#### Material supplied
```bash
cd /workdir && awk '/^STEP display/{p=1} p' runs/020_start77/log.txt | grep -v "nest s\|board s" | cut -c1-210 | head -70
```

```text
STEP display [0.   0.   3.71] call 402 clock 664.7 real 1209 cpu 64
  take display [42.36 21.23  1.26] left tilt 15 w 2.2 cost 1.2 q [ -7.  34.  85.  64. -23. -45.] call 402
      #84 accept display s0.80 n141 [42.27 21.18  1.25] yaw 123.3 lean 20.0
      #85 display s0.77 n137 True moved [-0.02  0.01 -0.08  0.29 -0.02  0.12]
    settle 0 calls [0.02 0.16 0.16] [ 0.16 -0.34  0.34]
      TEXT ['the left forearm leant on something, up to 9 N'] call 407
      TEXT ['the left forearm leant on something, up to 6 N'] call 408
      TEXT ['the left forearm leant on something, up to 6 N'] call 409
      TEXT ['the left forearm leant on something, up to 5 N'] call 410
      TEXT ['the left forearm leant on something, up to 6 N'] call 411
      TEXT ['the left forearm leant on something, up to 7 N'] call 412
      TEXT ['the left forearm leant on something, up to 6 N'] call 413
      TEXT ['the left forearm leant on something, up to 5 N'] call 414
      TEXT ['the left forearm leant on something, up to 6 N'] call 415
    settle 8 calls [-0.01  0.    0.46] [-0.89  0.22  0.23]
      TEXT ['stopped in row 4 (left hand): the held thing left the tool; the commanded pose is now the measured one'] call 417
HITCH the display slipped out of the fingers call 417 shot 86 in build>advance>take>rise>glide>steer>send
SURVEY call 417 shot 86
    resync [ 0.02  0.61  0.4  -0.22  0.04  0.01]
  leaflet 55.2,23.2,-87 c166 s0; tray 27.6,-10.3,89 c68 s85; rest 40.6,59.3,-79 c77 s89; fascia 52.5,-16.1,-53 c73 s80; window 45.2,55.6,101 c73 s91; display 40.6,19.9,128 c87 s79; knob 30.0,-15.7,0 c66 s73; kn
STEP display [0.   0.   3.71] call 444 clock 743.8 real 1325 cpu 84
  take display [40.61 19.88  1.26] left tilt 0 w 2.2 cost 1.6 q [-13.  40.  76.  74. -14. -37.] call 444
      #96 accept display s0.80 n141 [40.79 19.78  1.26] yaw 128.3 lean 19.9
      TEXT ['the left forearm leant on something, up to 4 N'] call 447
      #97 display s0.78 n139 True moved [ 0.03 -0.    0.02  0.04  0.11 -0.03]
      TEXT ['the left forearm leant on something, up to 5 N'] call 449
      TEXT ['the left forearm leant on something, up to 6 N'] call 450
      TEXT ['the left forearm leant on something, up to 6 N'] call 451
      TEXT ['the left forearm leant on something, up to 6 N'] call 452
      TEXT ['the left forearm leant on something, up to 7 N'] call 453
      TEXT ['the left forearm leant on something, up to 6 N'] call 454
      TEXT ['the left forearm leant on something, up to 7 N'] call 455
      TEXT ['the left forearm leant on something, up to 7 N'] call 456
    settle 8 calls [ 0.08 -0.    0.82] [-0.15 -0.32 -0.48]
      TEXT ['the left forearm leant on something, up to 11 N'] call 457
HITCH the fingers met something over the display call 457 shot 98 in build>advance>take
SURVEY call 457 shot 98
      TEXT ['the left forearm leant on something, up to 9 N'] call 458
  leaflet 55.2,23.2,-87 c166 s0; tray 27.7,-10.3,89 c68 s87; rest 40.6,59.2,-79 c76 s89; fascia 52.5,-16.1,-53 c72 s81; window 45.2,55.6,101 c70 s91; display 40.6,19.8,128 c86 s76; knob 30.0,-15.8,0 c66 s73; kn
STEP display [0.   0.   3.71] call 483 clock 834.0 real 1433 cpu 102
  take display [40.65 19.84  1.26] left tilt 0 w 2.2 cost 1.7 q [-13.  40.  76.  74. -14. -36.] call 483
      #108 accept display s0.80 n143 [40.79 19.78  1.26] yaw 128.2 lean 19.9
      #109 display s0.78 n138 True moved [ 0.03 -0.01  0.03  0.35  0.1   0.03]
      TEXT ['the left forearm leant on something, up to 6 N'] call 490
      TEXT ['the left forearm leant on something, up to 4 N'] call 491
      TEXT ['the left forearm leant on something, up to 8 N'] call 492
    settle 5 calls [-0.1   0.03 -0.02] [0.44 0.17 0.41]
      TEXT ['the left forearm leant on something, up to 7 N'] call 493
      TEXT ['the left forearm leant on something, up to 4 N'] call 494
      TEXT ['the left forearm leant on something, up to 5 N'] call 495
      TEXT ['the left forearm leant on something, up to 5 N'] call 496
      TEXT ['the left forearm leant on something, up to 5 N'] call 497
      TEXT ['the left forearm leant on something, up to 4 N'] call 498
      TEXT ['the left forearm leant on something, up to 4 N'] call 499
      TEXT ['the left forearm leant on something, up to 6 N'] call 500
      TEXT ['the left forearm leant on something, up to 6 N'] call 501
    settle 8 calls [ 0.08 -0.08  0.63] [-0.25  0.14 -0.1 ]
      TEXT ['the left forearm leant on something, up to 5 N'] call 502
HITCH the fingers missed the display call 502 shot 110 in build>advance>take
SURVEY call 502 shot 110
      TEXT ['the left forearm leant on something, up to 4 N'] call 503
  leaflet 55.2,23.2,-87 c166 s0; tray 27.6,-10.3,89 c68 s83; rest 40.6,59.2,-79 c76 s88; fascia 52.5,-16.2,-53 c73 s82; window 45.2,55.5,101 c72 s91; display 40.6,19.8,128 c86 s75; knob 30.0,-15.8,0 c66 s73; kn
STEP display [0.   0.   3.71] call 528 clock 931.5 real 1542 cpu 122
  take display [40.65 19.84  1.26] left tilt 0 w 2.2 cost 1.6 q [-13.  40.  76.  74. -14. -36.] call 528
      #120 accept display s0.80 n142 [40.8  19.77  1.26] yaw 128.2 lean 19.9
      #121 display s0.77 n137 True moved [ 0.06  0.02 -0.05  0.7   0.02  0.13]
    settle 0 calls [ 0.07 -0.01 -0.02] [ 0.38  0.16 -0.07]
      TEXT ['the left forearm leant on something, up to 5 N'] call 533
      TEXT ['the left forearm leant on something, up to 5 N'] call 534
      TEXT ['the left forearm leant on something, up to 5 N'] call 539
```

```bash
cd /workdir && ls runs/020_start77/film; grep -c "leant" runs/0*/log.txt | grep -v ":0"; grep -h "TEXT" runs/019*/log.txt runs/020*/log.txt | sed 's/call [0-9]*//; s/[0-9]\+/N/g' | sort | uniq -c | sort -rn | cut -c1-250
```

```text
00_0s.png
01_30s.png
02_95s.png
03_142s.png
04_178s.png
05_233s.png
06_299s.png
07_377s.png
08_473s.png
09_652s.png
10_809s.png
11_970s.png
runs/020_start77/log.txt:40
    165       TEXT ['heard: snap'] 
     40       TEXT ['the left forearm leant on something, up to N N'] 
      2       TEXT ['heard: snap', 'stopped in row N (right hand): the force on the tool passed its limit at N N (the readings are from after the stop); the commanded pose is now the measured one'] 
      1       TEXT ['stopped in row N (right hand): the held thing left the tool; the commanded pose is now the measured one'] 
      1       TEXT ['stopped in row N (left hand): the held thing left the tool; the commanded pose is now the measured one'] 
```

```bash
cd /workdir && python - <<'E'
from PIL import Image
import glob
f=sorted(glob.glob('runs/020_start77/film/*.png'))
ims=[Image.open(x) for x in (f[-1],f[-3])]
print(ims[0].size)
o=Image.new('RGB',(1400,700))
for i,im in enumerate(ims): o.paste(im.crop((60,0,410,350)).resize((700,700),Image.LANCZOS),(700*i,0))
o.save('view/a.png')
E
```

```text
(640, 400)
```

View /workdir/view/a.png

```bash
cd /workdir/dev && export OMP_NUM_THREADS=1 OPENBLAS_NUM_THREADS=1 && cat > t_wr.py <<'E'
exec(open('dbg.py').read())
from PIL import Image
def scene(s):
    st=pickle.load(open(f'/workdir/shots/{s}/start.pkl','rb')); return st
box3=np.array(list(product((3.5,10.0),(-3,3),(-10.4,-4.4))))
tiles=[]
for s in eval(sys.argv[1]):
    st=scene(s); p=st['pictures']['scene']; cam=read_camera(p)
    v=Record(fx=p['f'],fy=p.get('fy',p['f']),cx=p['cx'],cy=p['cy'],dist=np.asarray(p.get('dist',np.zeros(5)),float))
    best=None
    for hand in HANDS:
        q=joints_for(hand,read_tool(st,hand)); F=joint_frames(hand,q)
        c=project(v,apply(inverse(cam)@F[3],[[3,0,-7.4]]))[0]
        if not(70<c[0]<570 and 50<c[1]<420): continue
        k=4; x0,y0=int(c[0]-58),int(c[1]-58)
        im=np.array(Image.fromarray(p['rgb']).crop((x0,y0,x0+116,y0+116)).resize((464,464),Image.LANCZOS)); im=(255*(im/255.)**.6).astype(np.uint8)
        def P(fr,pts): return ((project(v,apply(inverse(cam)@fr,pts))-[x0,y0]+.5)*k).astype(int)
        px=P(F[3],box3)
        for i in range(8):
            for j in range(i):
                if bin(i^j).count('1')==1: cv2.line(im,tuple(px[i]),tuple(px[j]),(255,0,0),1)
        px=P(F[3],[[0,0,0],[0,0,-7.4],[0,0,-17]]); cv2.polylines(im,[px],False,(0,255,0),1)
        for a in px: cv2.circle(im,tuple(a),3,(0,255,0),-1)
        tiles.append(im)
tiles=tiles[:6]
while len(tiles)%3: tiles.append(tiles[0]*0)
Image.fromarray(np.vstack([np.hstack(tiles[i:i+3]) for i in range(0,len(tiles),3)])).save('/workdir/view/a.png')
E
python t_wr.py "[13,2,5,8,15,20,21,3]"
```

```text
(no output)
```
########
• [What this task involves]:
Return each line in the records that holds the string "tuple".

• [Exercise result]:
                if bin(i^j).count('1')==1: cv2.line(im,tuple(px[i]),tuple(px[j]),(255,0,0),1)
        for a in px: cv2.circle(im,tuple(a),3,(0,255,0),-1)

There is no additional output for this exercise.